Exhibit 99.4
LETTER TO CLIENTS OF BROKERS, DEALERS, COMMERCIAL BANKS, TRUST
COMPANIES AND OTHER NOMINEES
Offer To Exchange
Warrants to Acquire Shares of Common Stock of
WAITR HOLDINGS INC.
for
Shares of Common Stock of Waitr Holdings Inc. and Consent Solicitation
THE OFFER AND CONSENT SOLICITATION (AS DEFINED BELOW) AND WITHDRAWAL RIGHTS WILL EXPIRE AT 11:59 P.M., EASTERNSTANDARD TIME, ON FEBRUARY 22, 2019, OR SUCH LATER TIME AND DATE TO WHICH WE MAY EXTEND. PUBLIC WARRANTS (AS DEFINED BELOW) TENDERED PURSUANT TO THE OFFER AND CONSENT SOLICITATION MAY BE WITHDRAWN PRIOR TO THE EXPIRATION DATE (AS DEFINED BELOW). CONSENTS MAY BE REVOKED ONLY BY WITHDRAWING THE TENDER OF THE RELATED PUBLIC WARRANTS AND THE WITHDRAWAL OF ANY PUBLIC WARRANTS WILL AUTOMATICALLY CONSTITUTE A REVOCATION OF THE RELATED CONSENTS.
January 25, 2019
To Our Clients:
Enclosed for your consideration are the Prospectus/Offer to Exchange dated January 25, 2019 and the related Letter of Transmittal and Consent (the “Letter of Transmittal and Consent”), which together set forth the offer of Waitr Holdings Inc., a Delaware corporation (the “Company”), to each holder of the Company’s publicly traded warrants (the “public warrants”) to purchase shares of the Company’s common stock, par value $0.0001 per share (“common stock”), to receive 0.18 shares of common stock in exchange for each public warrant tendered by the holder and exchanged pursuant to the offer (the “Offer”). The Offer is made solely upon the terms and conditions in the Prospectus/Offer to Exchange and in the Letter of Transmittal and Consent. The Offer will be open until 11:59 p.m., Eastern Standard Time, on February 22, 2019, or such later time and date to which the Company may extend. The period during which the Offer is open, giving effect to any withdrawal or extension, is referred to as the “Offer Period.” The date and time at which the Offer Period ends is referred to as the “Expiration Date.”

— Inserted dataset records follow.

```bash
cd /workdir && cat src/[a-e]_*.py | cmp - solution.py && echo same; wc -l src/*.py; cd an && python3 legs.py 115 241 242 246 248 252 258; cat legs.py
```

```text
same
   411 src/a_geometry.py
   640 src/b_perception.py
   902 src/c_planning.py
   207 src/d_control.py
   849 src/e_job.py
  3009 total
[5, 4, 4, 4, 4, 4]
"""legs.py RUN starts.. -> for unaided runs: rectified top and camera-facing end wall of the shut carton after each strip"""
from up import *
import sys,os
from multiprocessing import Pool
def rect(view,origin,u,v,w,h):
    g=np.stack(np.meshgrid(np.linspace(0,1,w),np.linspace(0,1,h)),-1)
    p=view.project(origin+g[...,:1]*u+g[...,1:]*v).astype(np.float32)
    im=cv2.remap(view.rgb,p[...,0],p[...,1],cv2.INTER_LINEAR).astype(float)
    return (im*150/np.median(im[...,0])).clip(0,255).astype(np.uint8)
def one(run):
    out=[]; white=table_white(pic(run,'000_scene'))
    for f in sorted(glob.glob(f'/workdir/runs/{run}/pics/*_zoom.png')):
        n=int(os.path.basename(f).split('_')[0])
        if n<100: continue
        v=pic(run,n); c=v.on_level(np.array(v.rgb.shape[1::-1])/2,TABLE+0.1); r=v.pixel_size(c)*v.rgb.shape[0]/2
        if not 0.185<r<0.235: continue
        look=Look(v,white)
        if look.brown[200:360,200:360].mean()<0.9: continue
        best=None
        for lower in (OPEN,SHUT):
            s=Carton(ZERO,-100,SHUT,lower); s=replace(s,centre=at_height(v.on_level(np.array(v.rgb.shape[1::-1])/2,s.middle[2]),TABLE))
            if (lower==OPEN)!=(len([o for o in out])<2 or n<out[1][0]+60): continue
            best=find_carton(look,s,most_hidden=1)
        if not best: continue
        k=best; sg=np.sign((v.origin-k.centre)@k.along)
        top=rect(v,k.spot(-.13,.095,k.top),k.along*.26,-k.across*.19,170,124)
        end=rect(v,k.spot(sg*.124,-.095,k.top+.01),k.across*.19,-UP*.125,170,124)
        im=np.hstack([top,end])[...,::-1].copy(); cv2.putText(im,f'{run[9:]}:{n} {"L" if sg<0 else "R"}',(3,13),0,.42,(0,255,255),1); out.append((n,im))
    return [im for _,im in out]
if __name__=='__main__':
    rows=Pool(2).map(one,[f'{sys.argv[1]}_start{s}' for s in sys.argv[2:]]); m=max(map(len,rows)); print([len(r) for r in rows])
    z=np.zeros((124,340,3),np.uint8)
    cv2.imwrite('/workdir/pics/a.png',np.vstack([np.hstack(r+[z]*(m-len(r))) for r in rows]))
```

The Offer is being made to all holders of the Company’s publicly traded warrants to purchase shares of its common stock, which were originally issued in connection with the Company’s initial public offering on June 1, 2016 and entitle such warrant holders to purchaseone-half of one share of common stock for a purchase price of $5.75 perone-half share ($11.50 per whole share). The Company’s common stock is listed on The Nasdaq Global Select Market (“Nasdaq”) under the symbol “WTRH,” and the Company’s public warrants are quoted on the OTC Pink marketplace maintained by OTC Market Groups, Inc. under the symbol “WTRHW.” As of January 25, 2019, 25,000,000 public warrants were outstanding. Pursuant to the Offer, the Company is offering up to an aggregate of 4,500,000 shares of common stock in exchange for the public warrants.
Each holder whose public warrants are exchanged pursuant to the Offer will receive 0.18 shares of common stock for each public warrant tendered by such holder and exchanged. Any public warrant holder that participates in the Offer may tender less than all of its public warrants for exchange.
No fractional shares of common stock will be issued pursuant to the Offer. In lieu of issuing fractional shares, any holder of public warrants who would otherwise have been entitled to receive fractional shares pursuant to the Offer will, after aggregating all such fractional shares of such holder, be paid cash (without interest) in an amount equal to such fractional part of a share multiplied by the last sale price of the common stock on the Nasdaq on the last trading day of the Offer Period. The Company’s obligation to complete the offer is not conditioned on the receipt of a minimum number of tendered public warrants.